What is so abominable about this notification? In the first place, let us understand that compensation is not applicable as a blanket provision in the world of good quality serious ethical clinical research as participants are fully informed, fully comprehend, and only then make a volitional decision to enter the trial. If they suffer from an adverse event related to this participation they are medically managed free of cost. Patients are insured and investigators are indemnified. Despite this, if there are reasonable and justifiable grounds for compensation, the same is done. Per section 2.4.7 of the Indian Good Clinical (Research) Practice (GCP) guidelines, if the clinical trial related injury is deemed related to the study or drug, and is endorsed by the ethics committee, the event is compensable and sponsors have compensated, although in many cases the patient’s relatives, investigators and ethics committee members have wondered why is the sponsor doing so when the patient was well looked after by the sponsor.

There are other reasons to believe that this notification was hastily passed perhaps as a knee jerk reaction to the Supreme Court diktat that either clinical trials need to be stopped or overseen by the Health Secretary to assure that participant rights, safety and well-being are monitored. The notification seems legally untenable and there seem to be internal and external inconsistencies. Some provisions are not feasible to implement. For example, it is mentioned that from the day of serious adverse event (SAE) occurrence the sponsor and investigator need to report to the DCGI’s office within 24 hours and submit a detailed analysis of the same within 10 days. Often one comes to know of the event 10 days after occurrence. It is reported immediately but by this notification one is already non-compliant. Is the DCGI’s office geared for e reporting of SAEs? It should have been worded as from the day one comes to know of the SAE, not from the day of its occurrence. Changes to informed consent forms, contractual changes, getting fresh approvals both internally and from ethics committees will pose operational challenges which can even take as long as 6 to 12 months.

The notification states that medical management of any injury needs to be paid for, for an indefinite period, even if not related to the trial. For example, a participant while traveling to a clinical trial site, has a road accident, and will now need to be medically managed free of cost for the life of that patient. Such blanket provisions do not exist in any part of the world, both developed and developing, emerging and emerged. So is India somewhere in between? Compensation for lack of efficacy or intended therapeutic benefit of the investigational product goes against the basics of clinical research. Sometimes patients do not respond even to approved and marketed products. Use of placebo is generally done as an add-on to current standard of care.
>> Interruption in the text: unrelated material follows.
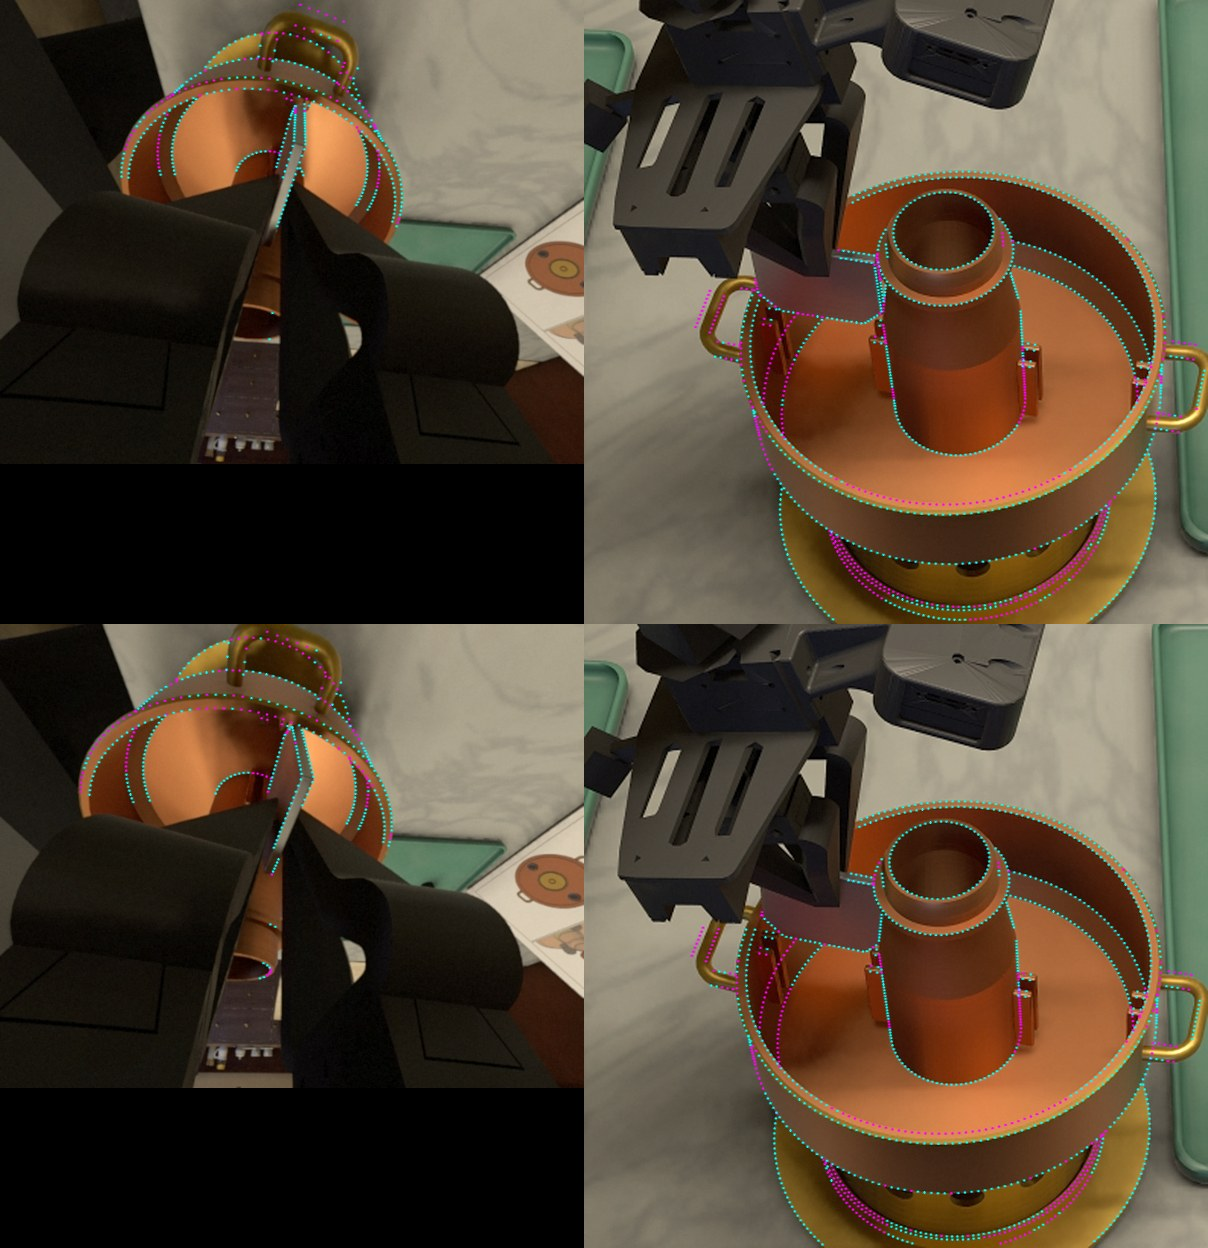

Why should a sponsor have to compensate if there is wilful negligence or protocol violation on the part of the investigator? The sponsor does select the investigator, trains him and his team, monitors and oversees the trial conduct with a clinical research associate, quality standards manager and auditor, plus the US FDA, EMEA and the Japanese MOH inspect some sites. Even if the DCGI’s office is unable to monitor, even if ethics committees don’t have the time to oversee, the industry does a very thorough job of monitoring and its standard operating procedures are stricter than any law of the land.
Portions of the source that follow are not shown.